Coluna #03

Assim que aprendi a ler, fiquei fissurado em gibis. Gostava principalmente das histórias do Tio Patinhas, o que até ajuda a explicar a carreira na qual me encontro hoje. Me recordo, em particular, da história de certo vilão que teria inventado uma máquina do tempo. Ávido por conquistar o mundo, sua ideia seria depositar um centavo em uma conta-poupança, avançar cem anos no tempo, sacar uma “fortuna” acumulada em juros compostos e colocar esse dinheiro para trabalhar a favor de seu plano maligno.

Essa história não envelheceu muito bem.

Um centavo capitalizado por cem anos à taxa Selic atual resultaria em menos de R$ 0,80 ao fim do período, antes dos impostos. E se eu tivesse que chutar, diria que a inflação acumulada até o longínquo ano de 2120 deve corroer a maior parte desses rendimentos.

Como dito no artigo anterior (link), o mundo de juros baixos finalmente chegou em terras brasileiras, com consequências relevantes para a Bolsa, as empresas, e especialmente para a cotação do Dólar no Brasil. Com rendimentos tão baixos, quem deseja viver apenas com os rendimentos de seu patrimônio no Brasil irá precisar acumular um patrimônio muito maior, ou apostar em ativos muito mais arriscados. A era do “rentismo” se encerrou, pelo menos por enquanto. Se o tal vilão do tio Patinhas vivesse no Brasil, teria que desenhar outros planos.

Mas o que é novidade para os brasileiros já é a realidade há muitos anos para os japoneses e europeus. Desde a última máxima, no fim de 2008, a “Selic” europeia cedeu de 3,25% para -0,50% anuais. Já o rendimento dos bônus japoneses fez uma máxima de 0,50%, à mesma época, despencando para -0,10% anuais desde 2016. Apesar do Federal Reserve, o banco central dos Estados Unidos, nunca ter colocado sua taxa referencial abaixo de zero, por lá também os juros estão magérrimos.

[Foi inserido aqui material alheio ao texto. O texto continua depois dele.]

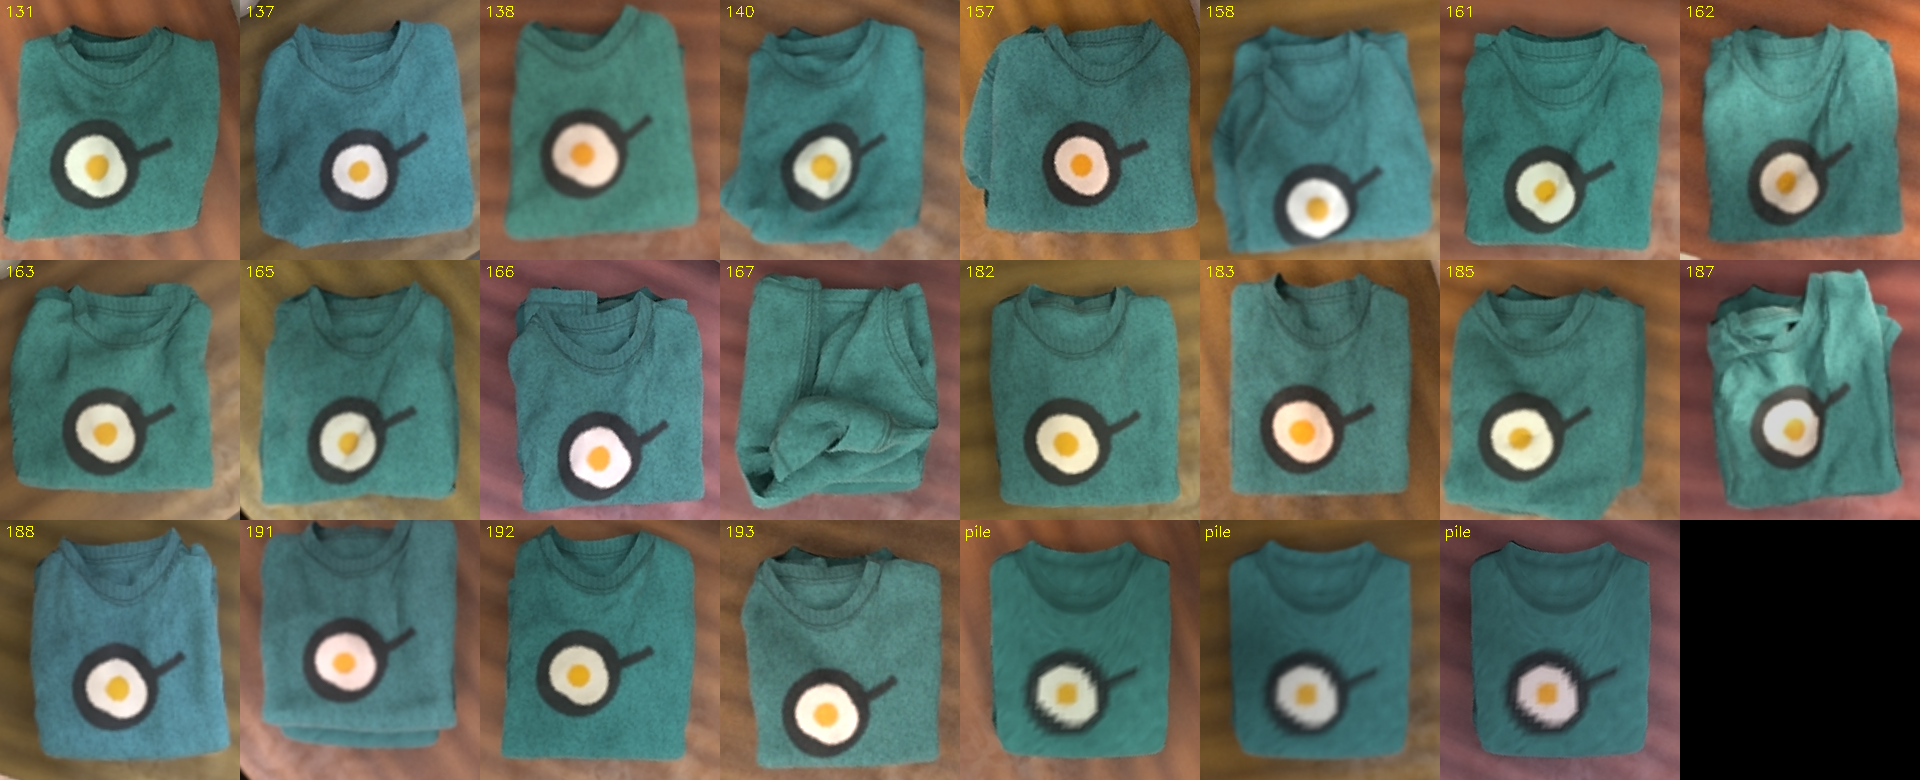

Esse fenômeno global de juros baixíssimos, desencadeado a partir da crise de 2008, tem todo tipo de teoria que o explique. O envelhecimento da população, o excesso de liquidez global gerado pelos Bancos Centrais, o advento de tecnologias não-intensivas em capital, entre muitas outras. Neste espaço, ao invés de tentar explicar o que ocorreu, irei focar em uma consequência muito importante.

Quanto, afinal, você precisa acumular para a sua aposentadoria? Vamos fazer uma simulação com investimentos muito longos, que remuneram a taxas mais altas.

No começo de 2019, o rendimento das notas do tesouro, protegidas da inflação, com vencimento em 2050, estava em aproximadamente 5,5% anuais. Em linhas gerais, um capital de cerca de R$ 4,5 milhões resultaria em rendimentos mensais de R$ 20 mil, protegidos da inflação. É bastante dinheiro para juntar.

Passaram-se doze meses, e cá estamos em dezembro de 2019. Neste momento, essas mesmas notas estão negociando a um rendimento de cerca de 3,5% anuais. Para a mesma renda mensal de R$ 20 mil reais, agora você precisa acumular quase R$ 7 milhões. Um capital quase 60% maior, para exatamente o mesmo rendimento!

Se você estiver chegando na idade de sua aposentadoria, o que fazer? Não há mais tempo para acumular tanto capital excedente. A alternativa óbvia é correr para investimentos mais arriscados: fundos imobiliários, fundos de investimento, ações, entre tantas outras classes disponíveis ao investidor. Outra é se conformar com rendimentos mais baixos, e ajustar seus custos de vida de acordo com a nova realidade. Também existe a possibilidade de postergar, por mais alguns anos, a saída definitiva do mercado de trabalho.

Agora, se você é jovem, ainda tem um longo horizonte para ajustar o capital a ser acumulado. Vale planejar bem suas despesas, pensar bem seus rendimentos, e refletir sobre suas necessidades. É um exercício essencialmente pessoal.

Mais do que isso, é importante saber: a única certeza é que a situação atual não é estática. De onde estão, os juros podem ir para baixo ou para cima. Se forem para cima, provavelmente teremos uma correção do preço dos ativos, e oportunidades de melhor remuneração do capital. Se para baixo, experimentaremos o contrário. Mas se convergirmos, em alguns anos, para patamares de juros europeus ou japoneses, não há matemática que funcione: viver de renda será uma realidade tão fantasiosa como a das histórias do Tio Patinhas.